<An Inflation Indicator To Watch

<An Inflation Indicator To Watch

“During the 1980s and 1990s, most industrial-country central banks were able to cage, if not entirely tame, the inflation dragon.”
—Ben Bernanke

Ben Bernanke began his oft-cited “helicopter speech” in 2002 with a few kind words about his peers, including the excerpt above. Speaking for central bankers, he took a large share of the credit for the low inflation of the 1980s and 1990s. Central bankers had gained a “heightened understanding” of inflation, he said, and he expected the future to bring even more inflation-taming success.

Of course, Bernanke’s cohorts took a few knocks in the boom-bust cycle that followed his speech, but their reputations as masters of inflation (and deflation) only grew. Today, the picture he painted seems even more firmly planted in the public mind than it was in 2002, notwithstanding recent data showing inflation creeping higher.
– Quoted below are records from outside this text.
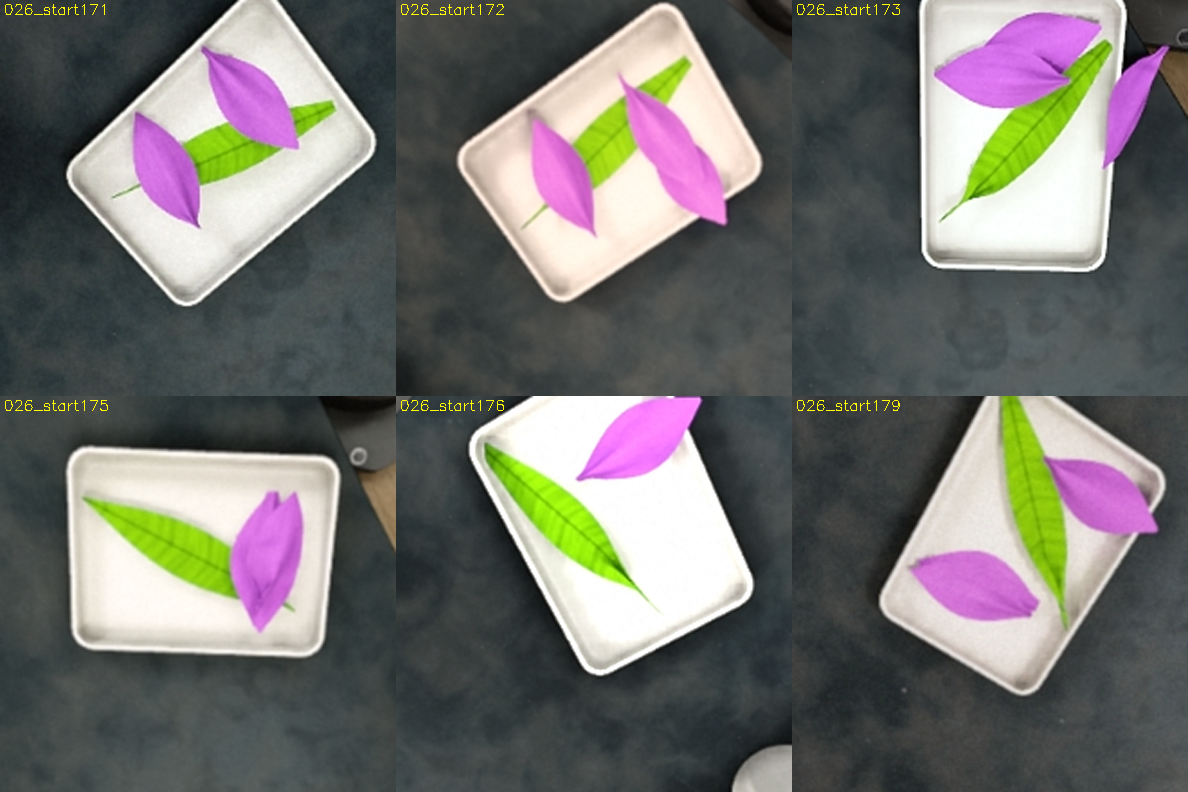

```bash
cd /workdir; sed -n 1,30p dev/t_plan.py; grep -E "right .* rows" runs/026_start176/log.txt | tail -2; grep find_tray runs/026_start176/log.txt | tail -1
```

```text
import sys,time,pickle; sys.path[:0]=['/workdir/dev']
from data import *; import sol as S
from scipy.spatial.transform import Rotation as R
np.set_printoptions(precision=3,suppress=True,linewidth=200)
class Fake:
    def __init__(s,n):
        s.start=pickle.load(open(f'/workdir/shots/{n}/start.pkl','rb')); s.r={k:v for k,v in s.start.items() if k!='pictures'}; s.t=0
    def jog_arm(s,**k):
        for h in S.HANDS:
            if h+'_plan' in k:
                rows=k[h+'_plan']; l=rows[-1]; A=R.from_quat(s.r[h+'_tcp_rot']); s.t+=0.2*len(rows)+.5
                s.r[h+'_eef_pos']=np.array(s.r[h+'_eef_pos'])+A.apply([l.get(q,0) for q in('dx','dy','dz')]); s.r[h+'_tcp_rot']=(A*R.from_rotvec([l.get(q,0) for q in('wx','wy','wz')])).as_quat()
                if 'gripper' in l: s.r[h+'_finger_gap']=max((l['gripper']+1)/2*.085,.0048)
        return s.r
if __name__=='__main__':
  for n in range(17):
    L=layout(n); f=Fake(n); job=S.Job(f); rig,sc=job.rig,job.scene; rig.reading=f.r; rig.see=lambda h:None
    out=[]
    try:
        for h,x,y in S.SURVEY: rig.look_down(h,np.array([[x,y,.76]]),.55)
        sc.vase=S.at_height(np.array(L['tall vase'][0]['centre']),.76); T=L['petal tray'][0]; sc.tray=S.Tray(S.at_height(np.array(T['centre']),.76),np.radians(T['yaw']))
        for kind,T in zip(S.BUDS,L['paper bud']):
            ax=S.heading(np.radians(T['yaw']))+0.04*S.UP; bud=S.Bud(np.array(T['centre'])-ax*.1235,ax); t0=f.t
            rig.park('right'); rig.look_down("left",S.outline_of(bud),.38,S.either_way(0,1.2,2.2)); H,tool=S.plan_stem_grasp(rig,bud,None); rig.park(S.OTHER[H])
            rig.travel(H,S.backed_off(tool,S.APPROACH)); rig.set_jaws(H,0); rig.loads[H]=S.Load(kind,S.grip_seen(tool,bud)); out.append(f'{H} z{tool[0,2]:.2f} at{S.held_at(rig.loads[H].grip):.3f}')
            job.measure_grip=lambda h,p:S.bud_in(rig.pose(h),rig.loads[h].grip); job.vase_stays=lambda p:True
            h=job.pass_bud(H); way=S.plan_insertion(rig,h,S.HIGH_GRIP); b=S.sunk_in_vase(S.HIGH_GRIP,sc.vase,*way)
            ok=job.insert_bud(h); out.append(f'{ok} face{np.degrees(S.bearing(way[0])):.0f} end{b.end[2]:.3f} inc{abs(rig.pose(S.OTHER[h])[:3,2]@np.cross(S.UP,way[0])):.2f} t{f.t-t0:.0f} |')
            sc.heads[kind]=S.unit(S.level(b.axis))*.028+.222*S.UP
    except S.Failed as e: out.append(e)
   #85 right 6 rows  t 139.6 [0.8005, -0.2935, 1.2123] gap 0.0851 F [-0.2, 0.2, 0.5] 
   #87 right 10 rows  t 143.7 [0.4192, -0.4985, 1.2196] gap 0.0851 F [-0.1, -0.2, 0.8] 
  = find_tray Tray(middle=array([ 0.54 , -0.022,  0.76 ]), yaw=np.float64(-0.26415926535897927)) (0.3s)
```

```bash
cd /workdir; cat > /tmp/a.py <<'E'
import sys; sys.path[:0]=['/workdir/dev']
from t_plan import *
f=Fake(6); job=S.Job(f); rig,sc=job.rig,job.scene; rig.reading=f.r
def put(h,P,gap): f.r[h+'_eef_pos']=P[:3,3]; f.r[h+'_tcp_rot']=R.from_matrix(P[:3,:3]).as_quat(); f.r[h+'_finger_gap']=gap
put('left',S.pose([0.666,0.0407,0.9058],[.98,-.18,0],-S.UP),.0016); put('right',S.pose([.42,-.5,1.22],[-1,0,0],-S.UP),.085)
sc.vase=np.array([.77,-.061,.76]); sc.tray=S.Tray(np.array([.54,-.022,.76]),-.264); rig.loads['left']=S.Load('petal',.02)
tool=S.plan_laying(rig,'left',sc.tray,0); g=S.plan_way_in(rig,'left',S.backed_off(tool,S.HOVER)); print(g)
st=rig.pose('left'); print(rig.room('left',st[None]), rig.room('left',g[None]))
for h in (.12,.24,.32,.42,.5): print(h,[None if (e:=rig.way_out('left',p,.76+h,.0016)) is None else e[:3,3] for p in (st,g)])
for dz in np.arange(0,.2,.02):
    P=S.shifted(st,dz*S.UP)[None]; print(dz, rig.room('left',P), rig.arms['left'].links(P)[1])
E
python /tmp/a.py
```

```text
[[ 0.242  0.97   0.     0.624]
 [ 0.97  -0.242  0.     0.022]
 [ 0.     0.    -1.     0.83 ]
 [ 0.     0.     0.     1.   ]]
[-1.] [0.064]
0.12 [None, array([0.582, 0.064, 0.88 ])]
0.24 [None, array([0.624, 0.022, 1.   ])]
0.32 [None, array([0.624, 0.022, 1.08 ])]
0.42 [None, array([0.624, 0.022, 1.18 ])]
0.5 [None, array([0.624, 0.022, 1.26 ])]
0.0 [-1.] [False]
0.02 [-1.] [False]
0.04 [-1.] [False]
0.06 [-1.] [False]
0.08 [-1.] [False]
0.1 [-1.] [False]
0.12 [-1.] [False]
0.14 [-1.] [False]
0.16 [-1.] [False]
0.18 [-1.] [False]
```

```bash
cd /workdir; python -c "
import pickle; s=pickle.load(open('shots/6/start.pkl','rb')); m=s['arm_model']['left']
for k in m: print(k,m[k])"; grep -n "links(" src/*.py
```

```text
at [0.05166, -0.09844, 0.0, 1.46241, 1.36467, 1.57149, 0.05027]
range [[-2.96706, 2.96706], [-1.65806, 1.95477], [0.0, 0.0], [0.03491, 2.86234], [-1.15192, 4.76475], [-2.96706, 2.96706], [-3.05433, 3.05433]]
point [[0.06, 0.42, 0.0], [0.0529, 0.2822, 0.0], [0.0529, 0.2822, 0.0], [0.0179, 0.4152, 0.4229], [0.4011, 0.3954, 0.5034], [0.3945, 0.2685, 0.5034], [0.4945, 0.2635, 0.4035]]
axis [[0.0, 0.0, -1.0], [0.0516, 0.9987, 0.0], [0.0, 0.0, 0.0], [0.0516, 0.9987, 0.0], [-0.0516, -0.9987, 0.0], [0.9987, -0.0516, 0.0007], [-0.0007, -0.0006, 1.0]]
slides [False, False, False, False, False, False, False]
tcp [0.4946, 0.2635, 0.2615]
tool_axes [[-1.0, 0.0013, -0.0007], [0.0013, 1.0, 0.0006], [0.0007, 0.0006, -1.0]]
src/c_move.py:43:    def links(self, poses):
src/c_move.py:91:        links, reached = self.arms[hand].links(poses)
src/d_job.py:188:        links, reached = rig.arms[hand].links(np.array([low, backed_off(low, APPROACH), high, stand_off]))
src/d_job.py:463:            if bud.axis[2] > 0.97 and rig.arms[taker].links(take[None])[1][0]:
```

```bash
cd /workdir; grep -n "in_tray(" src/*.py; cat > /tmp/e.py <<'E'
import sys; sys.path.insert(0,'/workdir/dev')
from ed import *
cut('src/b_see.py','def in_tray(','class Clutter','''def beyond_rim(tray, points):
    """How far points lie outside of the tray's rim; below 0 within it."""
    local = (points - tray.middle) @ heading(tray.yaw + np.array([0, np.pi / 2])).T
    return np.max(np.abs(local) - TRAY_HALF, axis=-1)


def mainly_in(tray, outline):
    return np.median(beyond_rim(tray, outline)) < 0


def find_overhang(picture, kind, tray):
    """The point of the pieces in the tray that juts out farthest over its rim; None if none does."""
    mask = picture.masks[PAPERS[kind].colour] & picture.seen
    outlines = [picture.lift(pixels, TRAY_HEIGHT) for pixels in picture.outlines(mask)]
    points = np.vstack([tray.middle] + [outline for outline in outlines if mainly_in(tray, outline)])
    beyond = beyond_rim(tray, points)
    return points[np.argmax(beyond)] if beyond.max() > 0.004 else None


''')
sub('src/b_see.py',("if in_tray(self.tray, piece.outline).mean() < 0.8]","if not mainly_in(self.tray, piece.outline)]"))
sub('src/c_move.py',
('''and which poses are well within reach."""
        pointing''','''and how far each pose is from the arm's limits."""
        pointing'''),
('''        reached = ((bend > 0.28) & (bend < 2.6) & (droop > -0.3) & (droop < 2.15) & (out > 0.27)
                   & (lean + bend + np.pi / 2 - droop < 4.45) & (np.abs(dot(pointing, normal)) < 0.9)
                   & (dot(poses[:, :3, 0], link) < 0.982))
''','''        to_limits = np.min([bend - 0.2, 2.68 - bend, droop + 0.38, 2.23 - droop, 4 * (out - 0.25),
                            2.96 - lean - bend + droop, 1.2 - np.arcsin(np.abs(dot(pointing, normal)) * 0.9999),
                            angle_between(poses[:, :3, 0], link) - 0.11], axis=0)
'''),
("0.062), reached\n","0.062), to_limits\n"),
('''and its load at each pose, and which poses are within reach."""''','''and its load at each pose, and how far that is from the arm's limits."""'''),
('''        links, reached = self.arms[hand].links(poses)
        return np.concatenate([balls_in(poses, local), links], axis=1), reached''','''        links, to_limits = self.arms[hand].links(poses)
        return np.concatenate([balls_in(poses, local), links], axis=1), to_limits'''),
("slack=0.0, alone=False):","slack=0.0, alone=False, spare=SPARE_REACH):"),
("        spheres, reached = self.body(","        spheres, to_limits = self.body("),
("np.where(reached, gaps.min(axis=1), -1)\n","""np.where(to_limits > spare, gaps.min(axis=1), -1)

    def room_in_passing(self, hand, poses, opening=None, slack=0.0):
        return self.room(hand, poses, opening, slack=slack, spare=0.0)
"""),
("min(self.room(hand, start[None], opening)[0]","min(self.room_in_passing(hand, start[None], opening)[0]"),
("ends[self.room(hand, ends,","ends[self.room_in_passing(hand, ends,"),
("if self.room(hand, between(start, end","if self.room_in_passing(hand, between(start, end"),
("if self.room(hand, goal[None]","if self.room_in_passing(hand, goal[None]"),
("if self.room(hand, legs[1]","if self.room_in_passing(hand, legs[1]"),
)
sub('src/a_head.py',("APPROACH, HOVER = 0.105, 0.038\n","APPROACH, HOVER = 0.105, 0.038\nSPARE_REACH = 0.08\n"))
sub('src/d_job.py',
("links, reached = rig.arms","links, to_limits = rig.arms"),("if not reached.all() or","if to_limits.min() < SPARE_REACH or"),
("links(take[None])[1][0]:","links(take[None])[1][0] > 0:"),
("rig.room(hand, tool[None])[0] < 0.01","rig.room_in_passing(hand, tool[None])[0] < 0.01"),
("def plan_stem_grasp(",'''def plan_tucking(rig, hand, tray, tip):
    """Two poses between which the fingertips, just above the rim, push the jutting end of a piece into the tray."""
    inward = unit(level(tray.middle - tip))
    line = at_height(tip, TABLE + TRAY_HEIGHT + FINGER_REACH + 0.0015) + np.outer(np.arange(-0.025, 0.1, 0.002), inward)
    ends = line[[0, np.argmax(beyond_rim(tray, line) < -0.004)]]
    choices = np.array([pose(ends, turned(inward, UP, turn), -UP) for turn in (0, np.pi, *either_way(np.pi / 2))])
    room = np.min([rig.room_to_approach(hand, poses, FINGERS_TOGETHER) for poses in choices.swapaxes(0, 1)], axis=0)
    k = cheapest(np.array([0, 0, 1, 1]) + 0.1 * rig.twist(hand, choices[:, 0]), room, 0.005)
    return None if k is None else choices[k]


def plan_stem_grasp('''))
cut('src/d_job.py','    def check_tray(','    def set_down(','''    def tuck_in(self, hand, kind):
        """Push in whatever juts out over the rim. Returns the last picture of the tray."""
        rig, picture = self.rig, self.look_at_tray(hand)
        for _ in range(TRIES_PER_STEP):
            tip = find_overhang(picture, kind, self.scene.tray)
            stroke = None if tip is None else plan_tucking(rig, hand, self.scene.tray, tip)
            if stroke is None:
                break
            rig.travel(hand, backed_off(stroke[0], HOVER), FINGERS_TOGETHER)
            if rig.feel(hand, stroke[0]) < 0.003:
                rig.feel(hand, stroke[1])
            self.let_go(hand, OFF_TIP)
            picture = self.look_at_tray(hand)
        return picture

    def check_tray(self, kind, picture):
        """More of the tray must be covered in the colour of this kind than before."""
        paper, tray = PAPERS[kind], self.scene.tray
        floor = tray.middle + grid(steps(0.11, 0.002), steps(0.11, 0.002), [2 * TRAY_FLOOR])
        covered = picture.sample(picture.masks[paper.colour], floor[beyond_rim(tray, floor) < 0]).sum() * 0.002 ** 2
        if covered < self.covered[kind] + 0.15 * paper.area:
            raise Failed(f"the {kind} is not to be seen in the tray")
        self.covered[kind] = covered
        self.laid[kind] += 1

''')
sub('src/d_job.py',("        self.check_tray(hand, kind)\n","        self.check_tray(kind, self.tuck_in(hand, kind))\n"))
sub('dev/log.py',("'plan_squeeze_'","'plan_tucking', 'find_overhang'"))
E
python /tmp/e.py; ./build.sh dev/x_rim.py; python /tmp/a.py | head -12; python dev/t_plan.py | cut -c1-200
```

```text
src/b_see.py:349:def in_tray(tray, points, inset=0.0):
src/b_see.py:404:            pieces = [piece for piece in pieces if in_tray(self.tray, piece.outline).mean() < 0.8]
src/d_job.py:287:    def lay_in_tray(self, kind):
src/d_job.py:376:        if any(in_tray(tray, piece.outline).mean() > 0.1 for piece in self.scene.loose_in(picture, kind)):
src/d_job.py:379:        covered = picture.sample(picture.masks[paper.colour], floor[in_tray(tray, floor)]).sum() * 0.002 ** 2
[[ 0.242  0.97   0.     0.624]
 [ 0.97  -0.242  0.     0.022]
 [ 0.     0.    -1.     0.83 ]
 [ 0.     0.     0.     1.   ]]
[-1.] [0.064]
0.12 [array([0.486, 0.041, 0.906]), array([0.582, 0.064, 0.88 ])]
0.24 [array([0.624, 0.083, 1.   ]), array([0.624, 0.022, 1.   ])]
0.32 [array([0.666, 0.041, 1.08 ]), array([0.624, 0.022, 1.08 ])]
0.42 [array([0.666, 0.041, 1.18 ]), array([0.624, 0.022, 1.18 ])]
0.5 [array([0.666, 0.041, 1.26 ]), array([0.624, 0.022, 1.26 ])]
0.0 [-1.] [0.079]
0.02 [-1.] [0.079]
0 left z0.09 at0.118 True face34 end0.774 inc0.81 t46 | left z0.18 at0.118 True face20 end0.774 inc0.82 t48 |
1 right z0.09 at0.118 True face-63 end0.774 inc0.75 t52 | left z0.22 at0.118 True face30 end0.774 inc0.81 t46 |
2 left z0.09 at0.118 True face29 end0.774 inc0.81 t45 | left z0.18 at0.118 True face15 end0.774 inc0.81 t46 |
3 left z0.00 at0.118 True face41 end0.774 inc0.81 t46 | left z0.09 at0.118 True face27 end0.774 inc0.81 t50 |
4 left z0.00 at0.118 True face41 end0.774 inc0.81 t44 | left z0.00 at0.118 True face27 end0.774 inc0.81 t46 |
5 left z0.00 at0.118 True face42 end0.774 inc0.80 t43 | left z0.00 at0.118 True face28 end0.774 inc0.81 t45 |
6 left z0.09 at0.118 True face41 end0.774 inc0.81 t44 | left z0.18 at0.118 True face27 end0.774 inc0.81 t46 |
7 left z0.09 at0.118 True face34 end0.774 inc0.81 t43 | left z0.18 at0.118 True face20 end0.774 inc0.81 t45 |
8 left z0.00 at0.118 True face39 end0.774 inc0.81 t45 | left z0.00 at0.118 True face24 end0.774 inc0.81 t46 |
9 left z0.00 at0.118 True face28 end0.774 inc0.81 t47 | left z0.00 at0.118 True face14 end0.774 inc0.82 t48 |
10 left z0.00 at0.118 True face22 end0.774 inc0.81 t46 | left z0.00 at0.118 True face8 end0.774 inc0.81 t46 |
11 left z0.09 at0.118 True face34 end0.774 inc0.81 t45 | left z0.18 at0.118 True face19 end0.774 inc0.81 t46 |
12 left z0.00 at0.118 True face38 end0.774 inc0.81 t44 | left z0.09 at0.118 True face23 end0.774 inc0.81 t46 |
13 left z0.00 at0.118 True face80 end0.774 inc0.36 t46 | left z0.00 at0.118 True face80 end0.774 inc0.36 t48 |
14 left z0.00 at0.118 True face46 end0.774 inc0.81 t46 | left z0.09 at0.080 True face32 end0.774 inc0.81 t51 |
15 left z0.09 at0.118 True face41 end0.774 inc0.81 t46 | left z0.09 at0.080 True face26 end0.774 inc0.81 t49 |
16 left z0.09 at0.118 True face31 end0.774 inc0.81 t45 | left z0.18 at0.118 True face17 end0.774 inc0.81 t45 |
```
Public perceptions aren’t always accurate, though, and public figures aren’t the most reliable arbiters of credit and blame. In this 3-part article, I’m proposing a theory that challenges Bernanke’s narrative, and I’ll back the theory with data in Part 3. I’ll show that it leads to an inflation indicator with an excellent historical record.

But first, let’s recap a few points I’ve already discussed.

The Endless Tug-of-War

In Part 2, I said inflation depends on a tug-of-war between purchasing power (on the demand side) and capacity (on the supply side), and the war takes place within the circular flow, in which spending flows into income and income flows back to spending. Two circular-flow patterns and their causes demand particular attention:

  • When banks inject money into the circular flow in the process of making loans, they can boost spending above the prior period’s income, thereby fattening the flow (or the opposite in the case of a deleveraging).
  • When foreign imports exceed exports, spending might not adequately recycle back to income, opening a leak in the flow (or the opposite in the case of a trade surplus).
  • Those points might sound obvious to some (if not, they might look obvious in the diagrams included in Parts 1 and 2), but they’re inconsistent with mainstream economics. According to models favored by mainstream academics and central bankers, the circular-flow pattern involving bank-created money doesn’t exist. In other words, my way of thinking yields conclusions that you don’t find in mainstream theory or at, say, the Fed.